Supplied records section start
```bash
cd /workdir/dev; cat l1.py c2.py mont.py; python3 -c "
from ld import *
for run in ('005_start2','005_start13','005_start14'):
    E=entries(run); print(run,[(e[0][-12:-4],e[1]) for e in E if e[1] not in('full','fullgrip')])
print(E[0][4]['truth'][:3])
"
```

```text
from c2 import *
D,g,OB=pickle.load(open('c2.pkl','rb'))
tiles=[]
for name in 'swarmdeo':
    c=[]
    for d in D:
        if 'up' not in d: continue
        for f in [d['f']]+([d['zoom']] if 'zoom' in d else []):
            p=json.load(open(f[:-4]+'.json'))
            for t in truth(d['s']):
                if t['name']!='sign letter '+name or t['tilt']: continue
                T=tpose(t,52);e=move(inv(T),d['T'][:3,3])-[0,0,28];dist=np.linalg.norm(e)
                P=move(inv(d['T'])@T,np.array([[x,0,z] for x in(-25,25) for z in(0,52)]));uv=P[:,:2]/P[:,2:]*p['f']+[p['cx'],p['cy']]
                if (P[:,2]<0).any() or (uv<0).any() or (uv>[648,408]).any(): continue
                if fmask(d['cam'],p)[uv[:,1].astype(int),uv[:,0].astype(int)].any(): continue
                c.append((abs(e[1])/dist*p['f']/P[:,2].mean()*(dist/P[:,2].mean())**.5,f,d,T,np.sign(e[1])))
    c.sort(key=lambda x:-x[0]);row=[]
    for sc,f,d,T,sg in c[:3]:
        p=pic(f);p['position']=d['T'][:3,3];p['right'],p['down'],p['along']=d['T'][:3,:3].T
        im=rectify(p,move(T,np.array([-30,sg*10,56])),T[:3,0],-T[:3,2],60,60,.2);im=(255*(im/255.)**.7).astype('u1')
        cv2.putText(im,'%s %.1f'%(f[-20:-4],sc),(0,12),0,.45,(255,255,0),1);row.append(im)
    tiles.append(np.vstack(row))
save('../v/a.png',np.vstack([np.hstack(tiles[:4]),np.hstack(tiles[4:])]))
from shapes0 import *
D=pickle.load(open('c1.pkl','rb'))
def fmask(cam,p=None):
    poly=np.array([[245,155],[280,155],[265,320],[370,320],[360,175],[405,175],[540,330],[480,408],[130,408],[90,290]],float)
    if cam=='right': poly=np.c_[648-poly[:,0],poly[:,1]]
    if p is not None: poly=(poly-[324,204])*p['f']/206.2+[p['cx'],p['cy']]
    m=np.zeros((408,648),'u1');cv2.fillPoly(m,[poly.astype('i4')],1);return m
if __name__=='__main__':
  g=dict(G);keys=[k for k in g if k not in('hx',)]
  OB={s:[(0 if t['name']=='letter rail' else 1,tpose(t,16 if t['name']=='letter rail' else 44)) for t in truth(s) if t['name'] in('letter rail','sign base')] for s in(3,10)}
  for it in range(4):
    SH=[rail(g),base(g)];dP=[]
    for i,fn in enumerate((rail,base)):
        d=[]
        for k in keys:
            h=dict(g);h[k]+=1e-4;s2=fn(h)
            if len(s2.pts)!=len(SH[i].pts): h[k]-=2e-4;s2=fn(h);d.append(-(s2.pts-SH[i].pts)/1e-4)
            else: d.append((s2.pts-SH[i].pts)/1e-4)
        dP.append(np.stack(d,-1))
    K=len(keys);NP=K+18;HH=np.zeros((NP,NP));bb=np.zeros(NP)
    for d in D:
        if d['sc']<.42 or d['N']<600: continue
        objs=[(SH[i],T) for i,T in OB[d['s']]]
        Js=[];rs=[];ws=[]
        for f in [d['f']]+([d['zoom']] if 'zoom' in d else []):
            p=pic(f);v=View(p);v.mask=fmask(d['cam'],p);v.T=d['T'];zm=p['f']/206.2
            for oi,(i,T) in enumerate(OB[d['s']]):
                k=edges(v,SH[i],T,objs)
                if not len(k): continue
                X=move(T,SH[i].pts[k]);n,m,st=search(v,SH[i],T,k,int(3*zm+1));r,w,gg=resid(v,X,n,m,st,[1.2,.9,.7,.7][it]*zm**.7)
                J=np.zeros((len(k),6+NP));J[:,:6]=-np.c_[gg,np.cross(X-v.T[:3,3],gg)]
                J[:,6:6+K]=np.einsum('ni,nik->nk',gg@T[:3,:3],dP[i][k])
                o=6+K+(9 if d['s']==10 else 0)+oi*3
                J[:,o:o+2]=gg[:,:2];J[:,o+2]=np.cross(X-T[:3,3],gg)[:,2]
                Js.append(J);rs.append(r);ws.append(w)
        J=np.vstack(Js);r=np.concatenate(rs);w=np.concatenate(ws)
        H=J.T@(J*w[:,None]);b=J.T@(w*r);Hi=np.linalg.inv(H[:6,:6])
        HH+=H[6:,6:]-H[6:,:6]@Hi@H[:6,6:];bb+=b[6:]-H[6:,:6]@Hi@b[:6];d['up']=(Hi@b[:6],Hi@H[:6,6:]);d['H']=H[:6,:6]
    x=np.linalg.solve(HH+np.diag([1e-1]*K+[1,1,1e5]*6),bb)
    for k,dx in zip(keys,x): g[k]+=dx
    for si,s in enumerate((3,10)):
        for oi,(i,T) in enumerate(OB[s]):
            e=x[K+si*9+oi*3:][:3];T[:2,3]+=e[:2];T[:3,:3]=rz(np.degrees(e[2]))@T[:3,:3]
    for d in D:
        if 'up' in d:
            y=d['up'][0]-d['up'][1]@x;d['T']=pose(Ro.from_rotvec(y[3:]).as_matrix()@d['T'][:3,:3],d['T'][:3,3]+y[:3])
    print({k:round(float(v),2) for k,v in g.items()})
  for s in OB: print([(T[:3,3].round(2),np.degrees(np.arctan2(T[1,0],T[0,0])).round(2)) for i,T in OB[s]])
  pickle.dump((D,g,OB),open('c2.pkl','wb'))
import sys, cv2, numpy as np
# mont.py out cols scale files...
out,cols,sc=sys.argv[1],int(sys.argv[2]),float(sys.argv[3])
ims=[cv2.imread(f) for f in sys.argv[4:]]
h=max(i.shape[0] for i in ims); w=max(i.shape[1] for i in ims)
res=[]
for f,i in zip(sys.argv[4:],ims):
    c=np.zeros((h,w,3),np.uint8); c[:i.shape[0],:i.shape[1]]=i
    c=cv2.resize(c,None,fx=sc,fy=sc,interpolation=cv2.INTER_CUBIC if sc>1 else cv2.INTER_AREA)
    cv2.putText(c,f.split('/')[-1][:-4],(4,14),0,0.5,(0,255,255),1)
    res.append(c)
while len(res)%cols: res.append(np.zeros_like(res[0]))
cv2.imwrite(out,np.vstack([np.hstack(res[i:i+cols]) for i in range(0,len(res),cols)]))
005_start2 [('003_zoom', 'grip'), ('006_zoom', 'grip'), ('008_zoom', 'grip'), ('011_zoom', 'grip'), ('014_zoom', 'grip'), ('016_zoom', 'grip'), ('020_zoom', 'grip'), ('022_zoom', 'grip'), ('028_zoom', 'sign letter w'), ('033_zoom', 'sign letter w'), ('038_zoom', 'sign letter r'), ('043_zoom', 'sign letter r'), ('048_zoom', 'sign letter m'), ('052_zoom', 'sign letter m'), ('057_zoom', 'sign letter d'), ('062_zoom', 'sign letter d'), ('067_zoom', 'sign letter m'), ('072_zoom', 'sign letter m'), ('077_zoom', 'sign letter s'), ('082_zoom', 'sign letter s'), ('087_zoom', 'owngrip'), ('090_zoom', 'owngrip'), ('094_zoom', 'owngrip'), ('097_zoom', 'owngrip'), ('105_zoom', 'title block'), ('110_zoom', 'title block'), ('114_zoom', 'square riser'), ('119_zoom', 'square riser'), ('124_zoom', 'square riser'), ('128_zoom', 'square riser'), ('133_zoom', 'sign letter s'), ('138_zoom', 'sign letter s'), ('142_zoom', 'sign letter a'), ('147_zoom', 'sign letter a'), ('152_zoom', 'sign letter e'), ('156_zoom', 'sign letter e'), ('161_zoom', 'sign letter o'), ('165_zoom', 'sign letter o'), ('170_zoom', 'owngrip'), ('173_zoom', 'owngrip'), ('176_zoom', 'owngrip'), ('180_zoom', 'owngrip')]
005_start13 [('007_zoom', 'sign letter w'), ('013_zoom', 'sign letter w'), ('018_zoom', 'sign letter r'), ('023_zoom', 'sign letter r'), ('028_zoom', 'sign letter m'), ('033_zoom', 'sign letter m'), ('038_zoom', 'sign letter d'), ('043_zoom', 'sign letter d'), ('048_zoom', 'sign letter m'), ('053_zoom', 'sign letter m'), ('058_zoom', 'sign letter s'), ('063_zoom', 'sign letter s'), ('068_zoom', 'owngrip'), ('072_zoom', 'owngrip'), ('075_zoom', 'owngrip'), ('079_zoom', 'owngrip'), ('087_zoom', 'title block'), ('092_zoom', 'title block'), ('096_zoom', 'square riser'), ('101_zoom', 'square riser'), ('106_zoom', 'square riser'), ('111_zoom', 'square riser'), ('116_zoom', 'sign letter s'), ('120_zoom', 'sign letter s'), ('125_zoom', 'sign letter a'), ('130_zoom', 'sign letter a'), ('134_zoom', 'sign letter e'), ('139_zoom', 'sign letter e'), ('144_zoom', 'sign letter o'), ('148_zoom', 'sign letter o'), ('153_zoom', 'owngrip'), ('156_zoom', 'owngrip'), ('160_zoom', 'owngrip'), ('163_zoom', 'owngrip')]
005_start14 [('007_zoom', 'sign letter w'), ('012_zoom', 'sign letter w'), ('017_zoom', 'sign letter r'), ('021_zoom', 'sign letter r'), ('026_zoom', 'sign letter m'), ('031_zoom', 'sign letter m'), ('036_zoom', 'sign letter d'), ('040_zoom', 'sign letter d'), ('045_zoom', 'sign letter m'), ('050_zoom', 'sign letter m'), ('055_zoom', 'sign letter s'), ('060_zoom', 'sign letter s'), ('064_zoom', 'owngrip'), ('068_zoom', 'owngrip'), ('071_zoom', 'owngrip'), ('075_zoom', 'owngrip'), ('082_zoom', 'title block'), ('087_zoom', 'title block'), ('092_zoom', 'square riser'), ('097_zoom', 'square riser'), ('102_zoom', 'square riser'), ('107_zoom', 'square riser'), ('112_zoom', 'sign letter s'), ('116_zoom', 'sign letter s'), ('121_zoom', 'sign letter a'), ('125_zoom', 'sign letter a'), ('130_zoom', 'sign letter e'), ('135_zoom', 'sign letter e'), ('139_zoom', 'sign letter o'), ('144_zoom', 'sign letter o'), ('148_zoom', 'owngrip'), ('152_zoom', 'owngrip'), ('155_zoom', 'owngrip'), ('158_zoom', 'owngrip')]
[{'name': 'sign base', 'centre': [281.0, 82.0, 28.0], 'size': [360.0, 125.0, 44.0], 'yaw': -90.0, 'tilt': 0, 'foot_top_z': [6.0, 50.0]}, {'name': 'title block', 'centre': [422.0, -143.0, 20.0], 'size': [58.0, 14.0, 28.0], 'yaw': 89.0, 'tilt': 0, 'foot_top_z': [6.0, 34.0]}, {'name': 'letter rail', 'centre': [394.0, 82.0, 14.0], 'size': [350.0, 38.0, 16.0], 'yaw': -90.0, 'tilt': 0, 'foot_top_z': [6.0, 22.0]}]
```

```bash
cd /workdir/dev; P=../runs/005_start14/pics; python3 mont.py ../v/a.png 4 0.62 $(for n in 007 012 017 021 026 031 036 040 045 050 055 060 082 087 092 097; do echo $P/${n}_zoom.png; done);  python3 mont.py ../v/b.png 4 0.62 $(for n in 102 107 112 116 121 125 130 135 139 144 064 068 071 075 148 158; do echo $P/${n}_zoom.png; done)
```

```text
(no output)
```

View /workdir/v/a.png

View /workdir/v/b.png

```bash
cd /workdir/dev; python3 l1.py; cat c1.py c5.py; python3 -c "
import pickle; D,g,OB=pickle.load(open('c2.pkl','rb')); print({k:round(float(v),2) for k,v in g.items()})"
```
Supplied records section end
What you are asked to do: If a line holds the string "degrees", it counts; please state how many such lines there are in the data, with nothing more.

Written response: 2